Concentration of astrocytic filaments at the retinal optic nerve junction is coincident with the absence of intra-retinal myelination: comparative and developmental evidence.

ABSTRACT

The structure of the lamina cribrosa (LC) and astrocytic density were examined in various species with and without intra-retinal myelination. Sections of optic nerve from various species were stained with Milligan's trichrome or antibodies to glial fibrillary acidic protein, myelin basic protein (MBP) and antibody O4. Marmoset, flying fox, cat, and sheep, which lack intraretinal myelination, were shown to possess a well-developed LC as well as a marked concentration of astrocytic filaments distal to the LC. Rat and mouse, which lack intraretinal myelination, lacked a well-developed LC but exhibited a marked concentration of astrocytic filaments in this region. Rabbit and chicken, which exhibit intraretinal myelination, lacked both a well-developed LC and a concentration of astrocytes at the retinal optic nerve junction (ROJ). A marked concentration of astrocytes at the ROJ of human fetuses was also apparent at 13 weeks of gestation, prior to myelination of the optic nerve; in contrast, the LC was not fully developed even at birth. This concentration of astrocytes was located distal to O4 and MBP immunoreactivity in human optic nerve, and coincided with the site of initial myelination of ganglion cell axons in marmoset and rat. Myelination proceeded from the chiasm towards the retinal end of the human optic nerve.
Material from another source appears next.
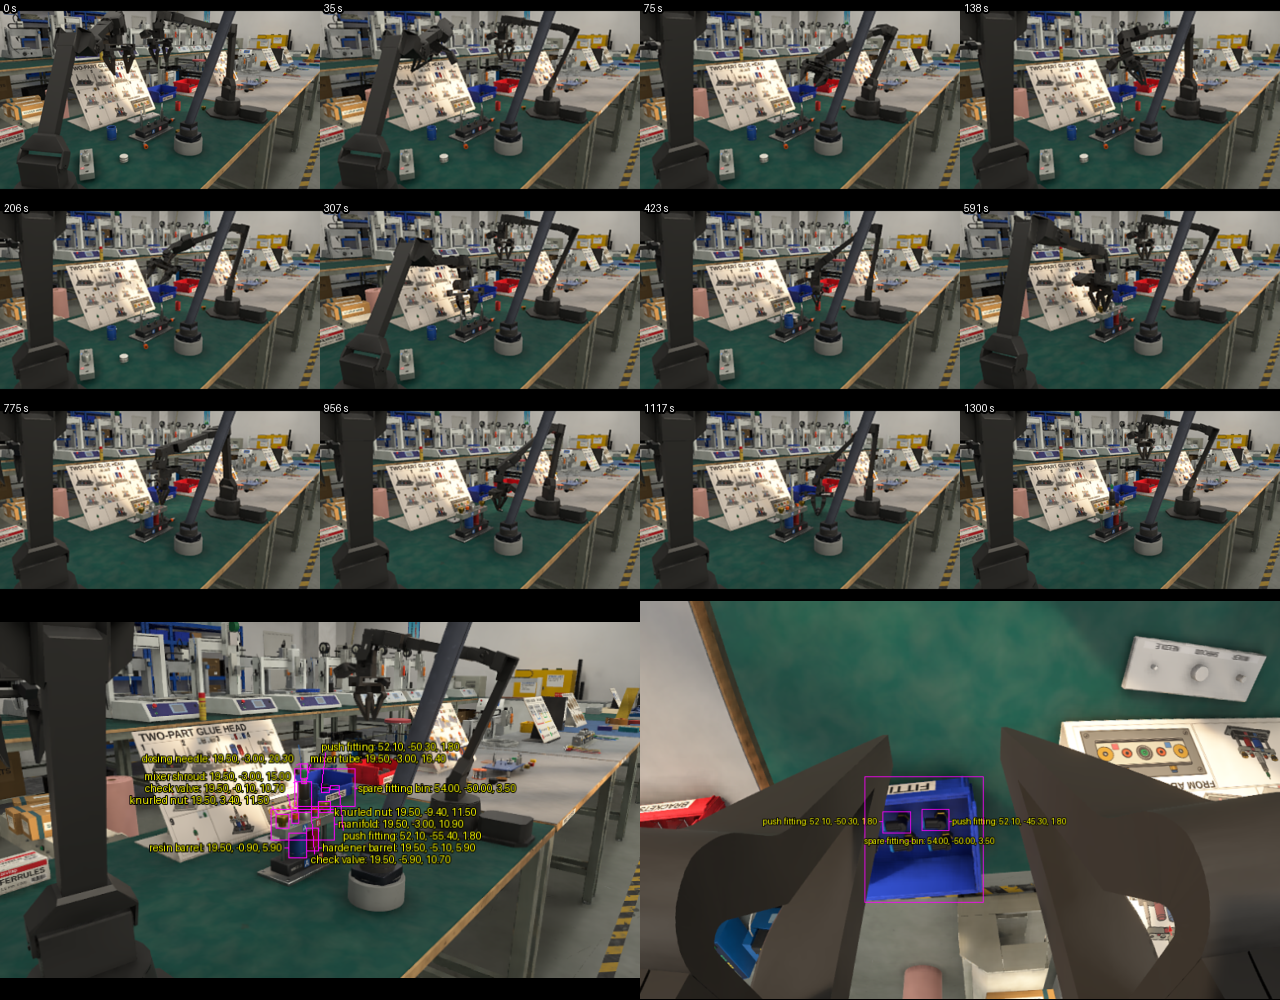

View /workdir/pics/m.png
Moreover, the outer limit of oligodendrocyte precursor cells (OPC) migration into the rabbit retina was restricted by the outer limit of astrocyte spread. These observations indicate that a concentration of astrocytic filaments at the ROJ is coincident with the absence of intraretinal myelination. Differential expression of tenascin-C by astrocytes at the ROJ appears to contribute to the molecular barrier to OPC migration (see Bartsch et al., 1994), while expression of the homedomain protein Vax 1 by glial cells at the optic nerve head appears to inhibit migration of retinal pigment epithelial cells into the optic nerve (see Bertuzzi et al., 1999). These observations combined with our present comparative and developmental data lead us to suggest that the astrocytes at the ROJ serve to regulate cellular traffic into and out of the retina.